There was the Frame Pacing issues that AMD swore up and down didnt exist, until nvidia proved they did, the 200 and 300 series black screen issues that were never truly resolved, and tons of optimization issues. In 2017 after the launch of polaris AMD committed to fixing their drivers, and by 2019 they were in a much better state.
To most reasonable people, it's understandable why nearly 2 decades of poor quality drivers (ATI wasn't a whole lot better) have informed a large portion of the market against AMD. A few years of good drivers dont immediately fix that. And AMD still hasnt escaped controversy. Dropping GPUs after only 6 years (Fury X), not releasing drivers for the RX 6000s for nearly 3 months because of the RX 7000s (something nvidia has never done), and the more recent minor feather ruffling with TinyBuild dont help their image.
They're worlds away from where they were, and for most users they operate without issue. Perceptions, however, do not change on a dime, they take a lot of time and dedication to change. I can imagine a 13-14" laptop would be able to handle it.
Razer, get on it! Dont forget WAY higher speeds. 9500 mhz is available now and will supposedly be used with zen 5 mobile, and 10700 has been shown off by Samsung.

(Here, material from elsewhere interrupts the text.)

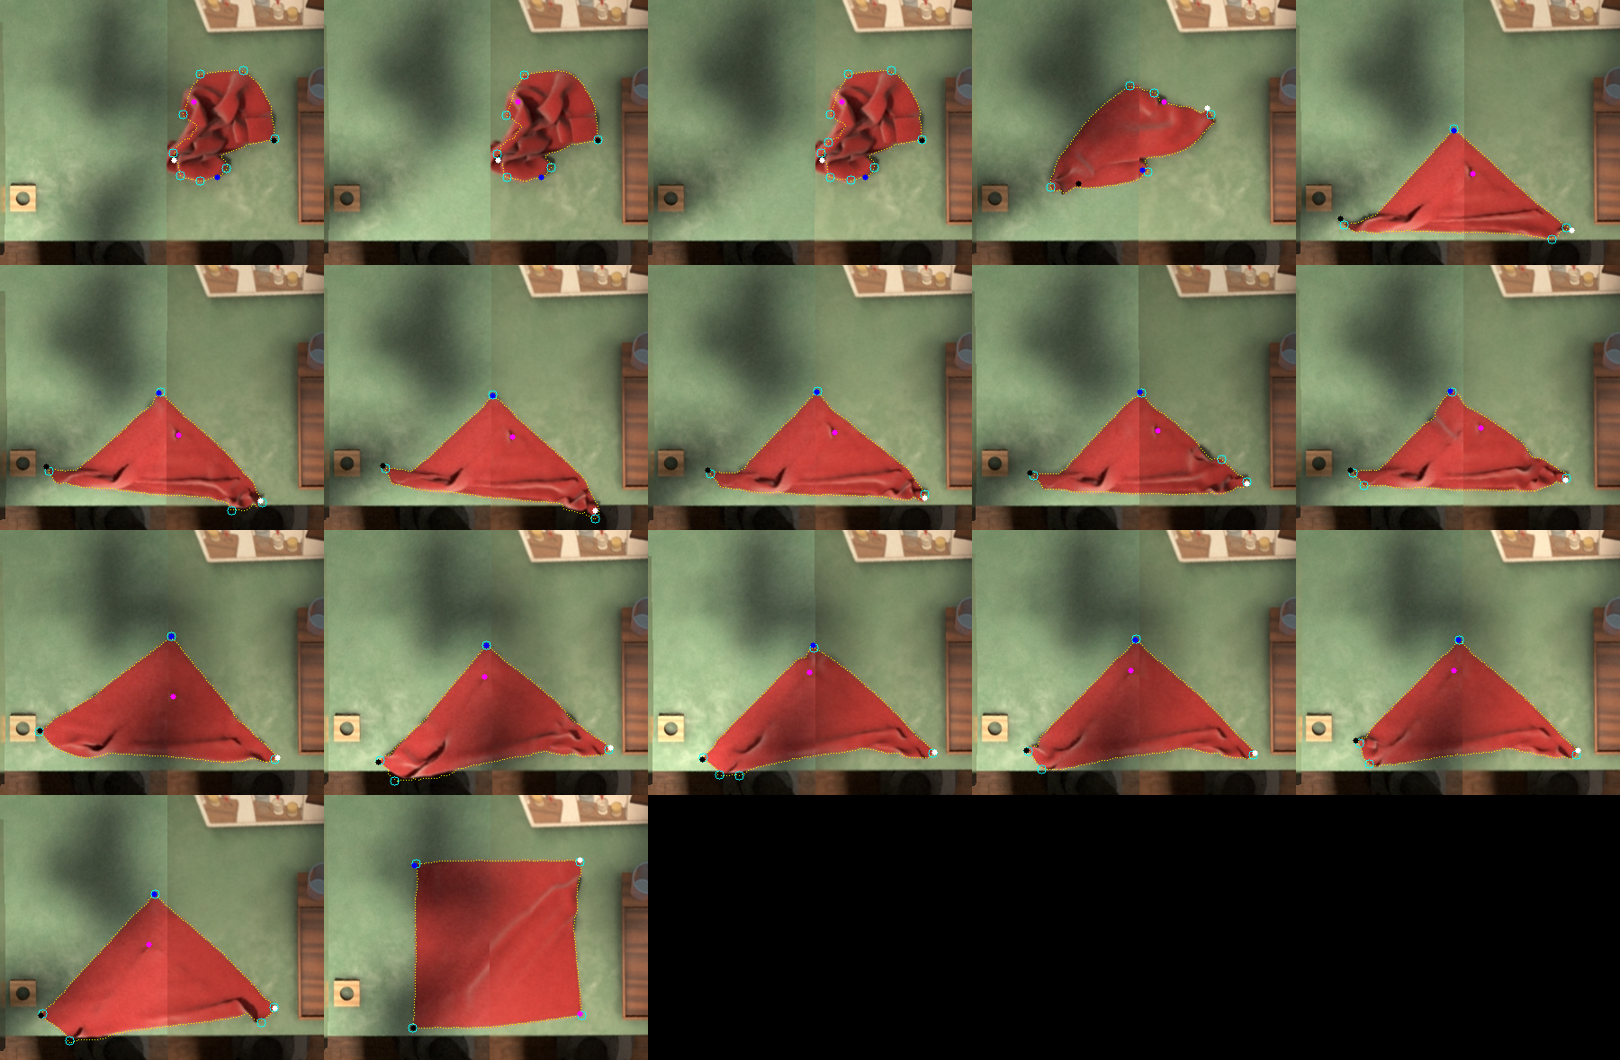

I doubt any laptop manufacturer would put 4 sodimm slots, but they might, just to sell them with only one stick.
Also, if the article is correct, this is all speculation from some randoms on the internet that have seen an image of a thing and came up with some other images themselves.
The specs are direct upgrades from the Zen 2/Oberon APU of the PS5 and Zen 2/Scarlett APU of the Series X too.
However, I too really wish this goes in some sort of ultra-portable or lightweight gaming laptop. I wish, but anything above 100W TDP in a handheld is going to push it out of its category for sure.
Ironically many of these naysayers are not AMD GPU users and just spreading FUD.
With regard to what you were saying, I too have been switching back and forth between Nvidia and AMD without significant issues from one or the other. I started with 3dfx products, moved to TNT2, geforce 4200Ti and then the Radeon 9800 Pro. Between then and now I’ve owned a dozen cards from both companies in my primary and secondary builds.